Not that I'm addicted to the computer or anything (who am I kidding, of course I am) but I started temping for a corporation that's basically an umbrella for 4 different magazines, and I have been bored to death! The phone barely rings, and when it does it's just to say who they want to be transferred to, the door bell buzzes once or twice and that's the end of my responsibilities. Oh yeah, they had about 50 things to be bound ... I did that yesterday morning.
They were supposed to get me internet access before the person I'm replacing (fabulous gay fellow who showed me the ropes on Friday) left but they JUST got it to me now. Security measures and all that red tape. I thought I was going to fall asleep though. I finished a book, and worked on my short story.
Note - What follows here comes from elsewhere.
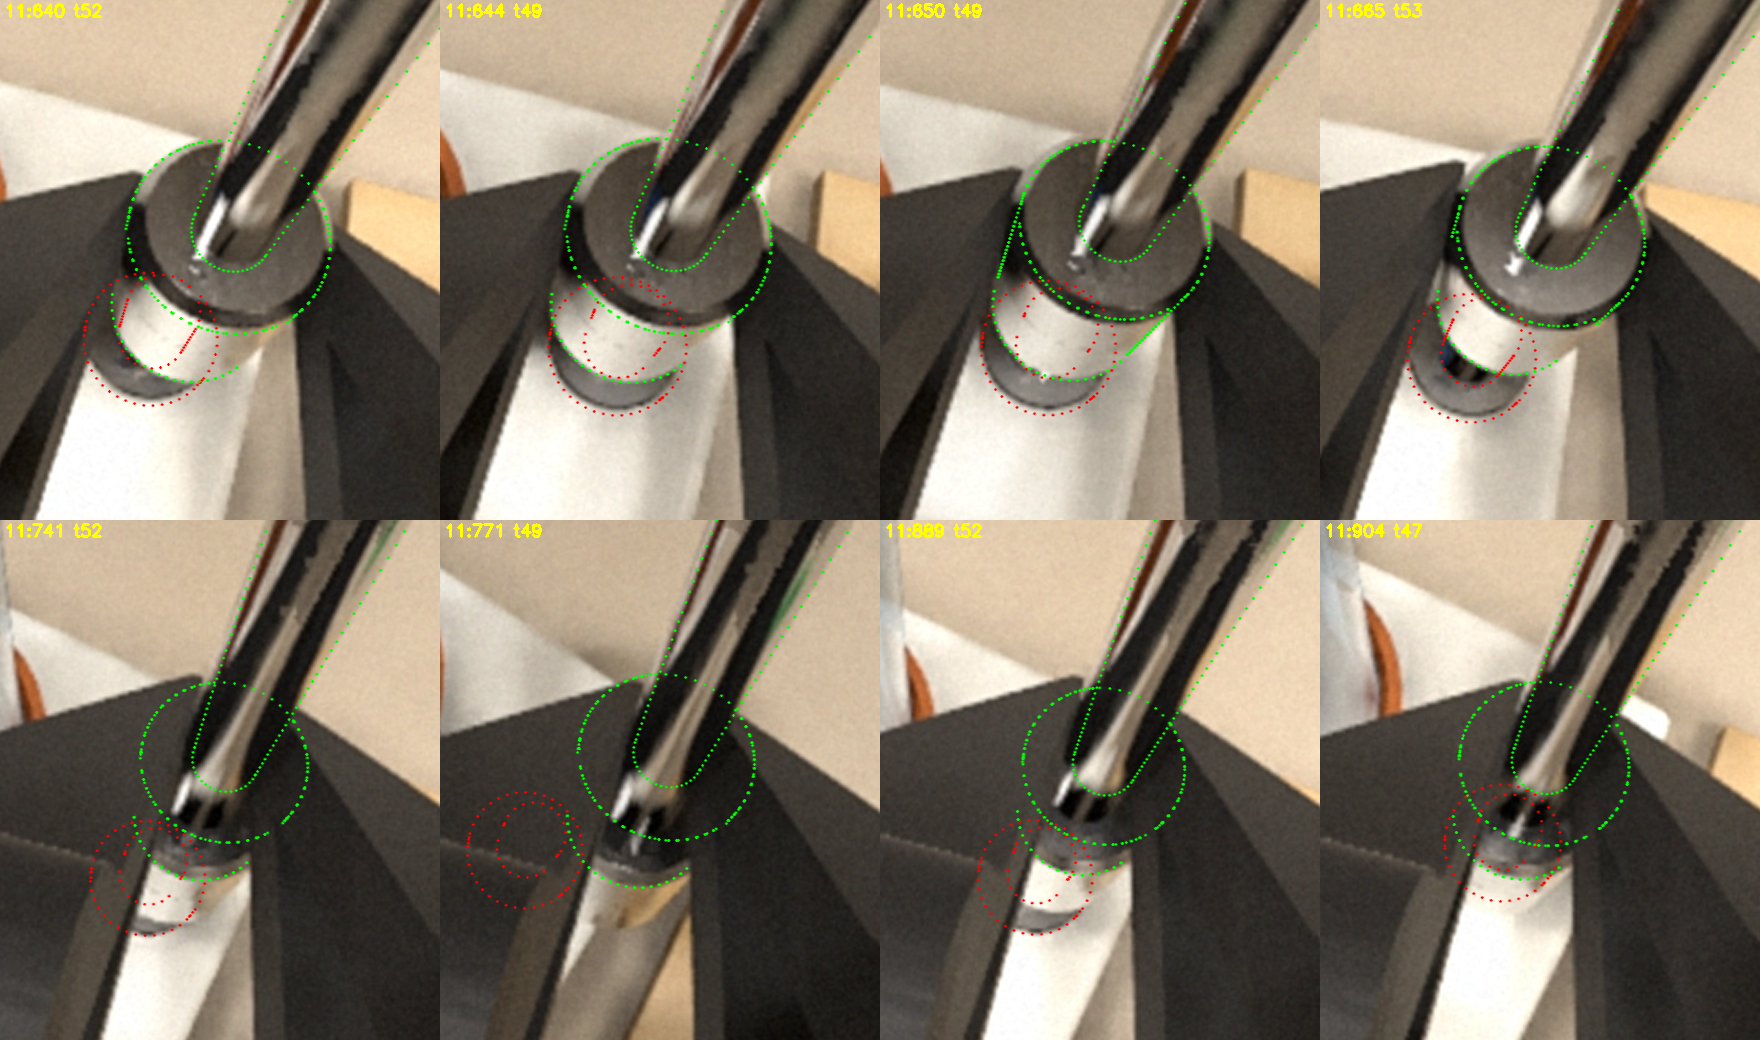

Speaking of which, I'm completely re-writing this story I've been working on since H.S. The wording in the first version is very detailed, flowery, big words, and the descriptions of the smallest things takes PAGES. So I'm simplifying it into something geared towards a younger audience. Since I find that most people don't read for fun anymore, I'm sort of left with a "why bother" mentality. I think I'll ultimately write out both versions and then some how combine them. I really like the flowery version better but the other one is more succinct and helped me to work out some obvious plot holes and make the language more fluid since my writing style has changed in the 6 years since I finished H.S.
Now I feel old. Crap.
Everyone here treats me like I'm really young... or just inexperienced. I guess the word "temp" comes with a shadow of that though. I've done all this stuff before, and it's funny to watch them jump to help me. Hehehe.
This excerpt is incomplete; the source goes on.